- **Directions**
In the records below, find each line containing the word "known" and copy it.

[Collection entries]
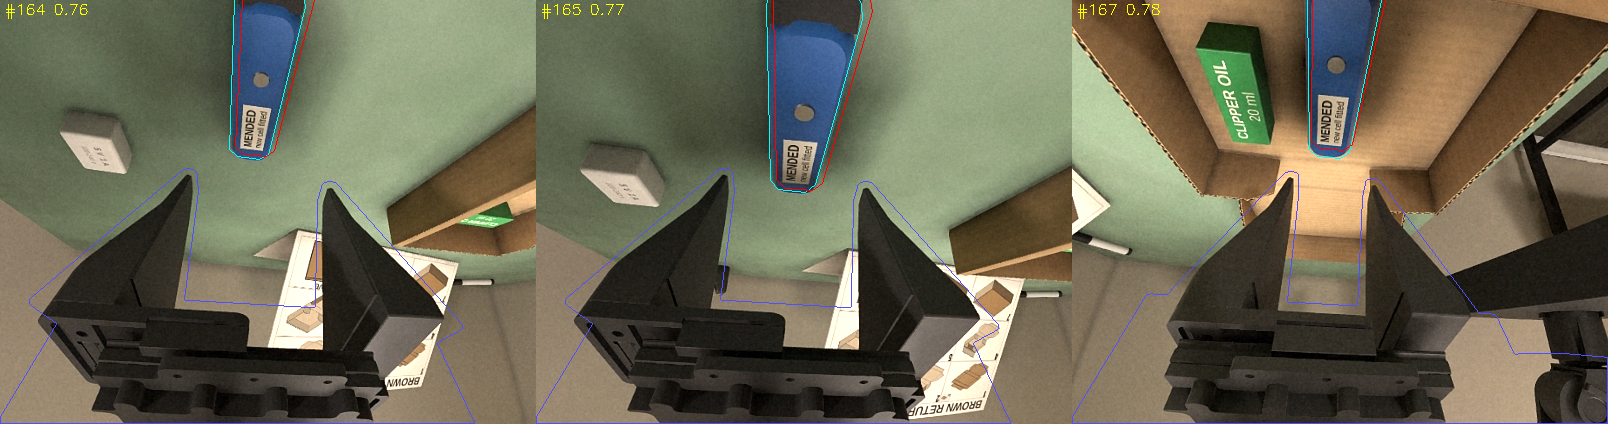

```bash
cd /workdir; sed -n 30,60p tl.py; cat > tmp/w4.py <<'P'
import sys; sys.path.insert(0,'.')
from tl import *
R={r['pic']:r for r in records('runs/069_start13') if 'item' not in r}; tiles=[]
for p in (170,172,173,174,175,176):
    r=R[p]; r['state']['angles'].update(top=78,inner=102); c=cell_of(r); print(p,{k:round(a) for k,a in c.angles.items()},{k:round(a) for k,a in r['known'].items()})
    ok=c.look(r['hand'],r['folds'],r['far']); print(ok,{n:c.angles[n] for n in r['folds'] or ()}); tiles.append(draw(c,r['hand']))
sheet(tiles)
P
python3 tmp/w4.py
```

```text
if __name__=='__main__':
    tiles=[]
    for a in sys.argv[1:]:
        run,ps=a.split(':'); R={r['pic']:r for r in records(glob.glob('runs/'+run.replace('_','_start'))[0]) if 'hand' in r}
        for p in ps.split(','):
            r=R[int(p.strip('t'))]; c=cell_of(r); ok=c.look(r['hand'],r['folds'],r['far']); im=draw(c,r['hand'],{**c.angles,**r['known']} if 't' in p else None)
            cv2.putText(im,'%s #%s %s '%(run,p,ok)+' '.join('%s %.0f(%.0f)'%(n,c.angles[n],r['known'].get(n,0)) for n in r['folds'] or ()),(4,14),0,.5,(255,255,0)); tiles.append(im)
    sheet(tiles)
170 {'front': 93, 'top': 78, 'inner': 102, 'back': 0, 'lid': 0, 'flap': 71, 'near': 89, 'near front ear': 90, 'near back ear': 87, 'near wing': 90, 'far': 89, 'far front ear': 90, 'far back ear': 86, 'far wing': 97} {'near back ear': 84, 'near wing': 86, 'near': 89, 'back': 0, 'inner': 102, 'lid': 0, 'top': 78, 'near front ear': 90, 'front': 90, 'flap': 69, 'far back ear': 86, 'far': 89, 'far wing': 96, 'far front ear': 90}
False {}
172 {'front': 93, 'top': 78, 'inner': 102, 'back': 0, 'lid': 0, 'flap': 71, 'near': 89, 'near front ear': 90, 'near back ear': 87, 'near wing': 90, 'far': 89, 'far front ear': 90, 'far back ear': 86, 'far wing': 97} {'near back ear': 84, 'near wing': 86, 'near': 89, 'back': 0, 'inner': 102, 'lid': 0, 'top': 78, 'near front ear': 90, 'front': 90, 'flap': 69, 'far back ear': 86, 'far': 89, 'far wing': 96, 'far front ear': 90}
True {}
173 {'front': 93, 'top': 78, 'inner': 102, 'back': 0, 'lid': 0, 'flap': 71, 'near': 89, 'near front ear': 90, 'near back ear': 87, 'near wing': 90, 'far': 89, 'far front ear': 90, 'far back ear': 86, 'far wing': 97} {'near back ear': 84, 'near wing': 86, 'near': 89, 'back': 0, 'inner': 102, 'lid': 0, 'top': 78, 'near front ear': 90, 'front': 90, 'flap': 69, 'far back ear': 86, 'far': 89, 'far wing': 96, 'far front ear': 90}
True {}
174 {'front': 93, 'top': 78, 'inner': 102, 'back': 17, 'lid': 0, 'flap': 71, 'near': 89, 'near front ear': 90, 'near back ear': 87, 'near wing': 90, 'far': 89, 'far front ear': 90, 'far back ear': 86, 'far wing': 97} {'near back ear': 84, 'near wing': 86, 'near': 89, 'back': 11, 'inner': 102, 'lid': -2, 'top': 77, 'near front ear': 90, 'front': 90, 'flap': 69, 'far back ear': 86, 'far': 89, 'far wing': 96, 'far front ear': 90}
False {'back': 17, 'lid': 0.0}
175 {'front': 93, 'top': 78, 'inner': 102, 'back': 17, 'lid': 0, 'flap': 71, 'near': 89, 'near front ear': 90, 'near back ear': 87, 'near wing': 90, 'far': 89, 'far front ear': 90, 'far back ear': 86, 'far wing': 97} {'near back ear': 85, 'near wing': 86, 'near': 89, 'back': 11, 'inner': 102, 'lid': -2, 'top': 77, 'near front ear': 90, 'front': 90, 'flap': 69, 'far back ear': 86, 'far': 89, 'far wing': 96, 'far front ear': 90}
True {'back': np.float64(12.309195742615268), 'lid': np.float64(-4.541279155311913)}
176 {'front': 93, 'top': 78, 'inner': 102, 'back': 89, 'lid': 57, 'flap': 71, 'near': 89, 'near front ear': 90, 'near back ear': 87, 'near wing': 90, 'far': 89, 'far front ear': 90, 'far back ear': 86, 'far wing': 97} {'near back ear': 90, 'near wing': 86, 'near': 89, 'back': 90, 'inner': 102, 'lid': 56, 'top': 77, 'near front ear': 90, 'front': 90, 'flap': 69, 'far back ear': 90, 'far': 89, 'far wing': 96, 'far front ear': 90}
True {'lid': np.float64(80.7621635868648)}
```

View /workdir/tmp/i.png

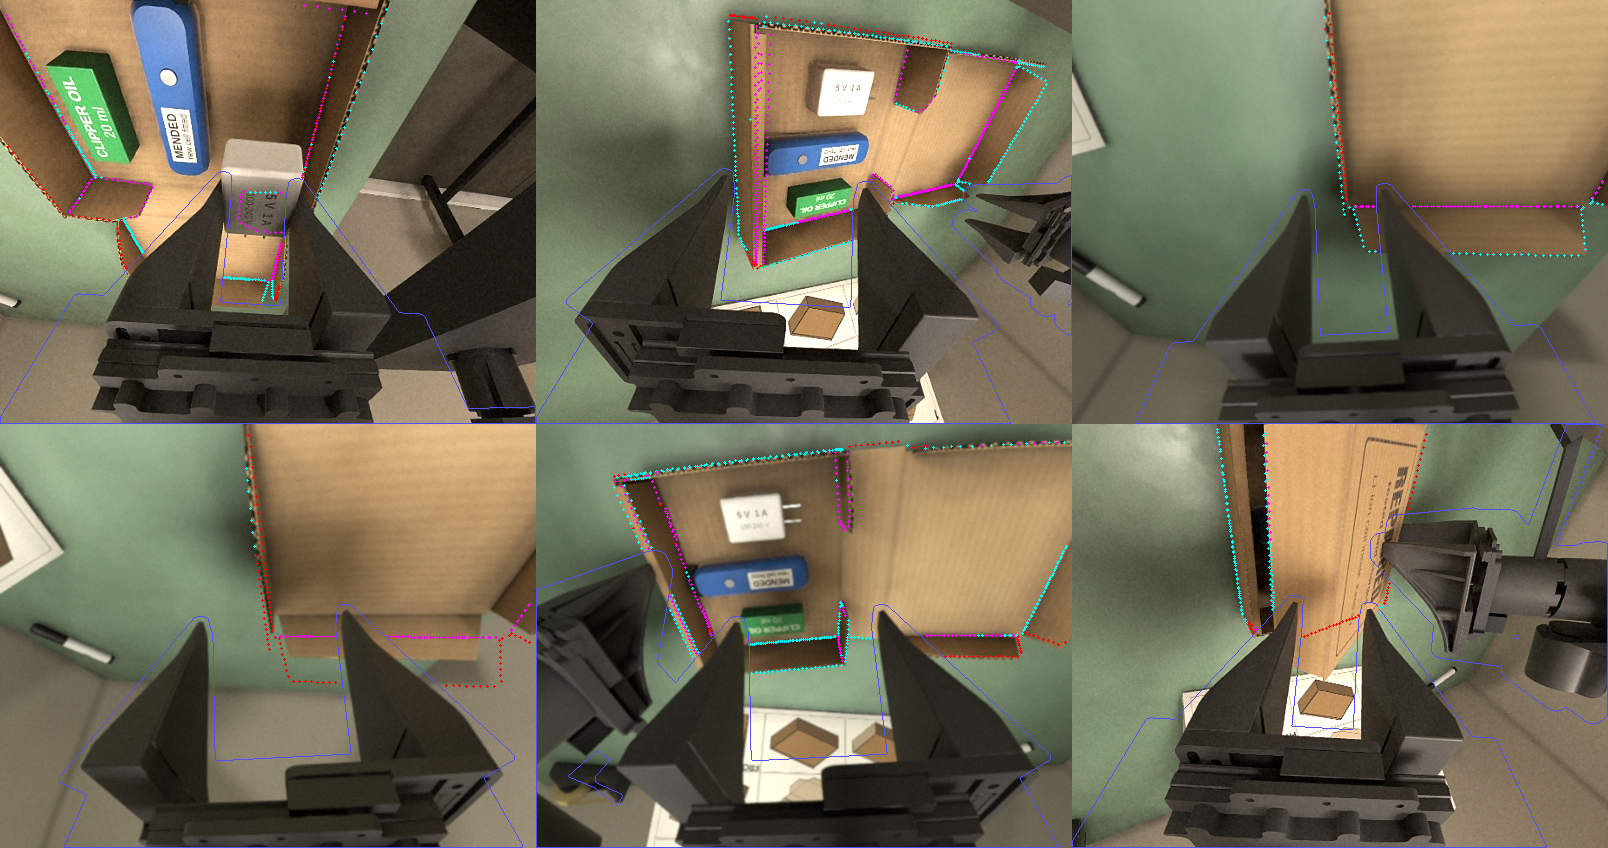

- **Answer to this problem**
    r=R[p]; r['state']['angles'].update(top=78,inner=102); c=cell_of(r); print(p,{k:round(a) for k,a in c.angles.items()},{k:round(a) for k,a in r['known'].items()})
            r=R[int(p.strip('t'))]; c=cell_of(r); ok=c.look(r['hand'],r['folds'],r['far']); im=draw(c,r['hand'],{**c.angles,**r['known']} if 't' in p else None)
            cv2.putText(im,'%s #%s %s '%(run,p,ok)+' '.join('%s %.0f(%.0f)'%(n,c.angles[n],r['known'].get(n,0)) for n in r['folds'] or ()),(4,14),0,.5,(255,255,0)); tiles.append(im)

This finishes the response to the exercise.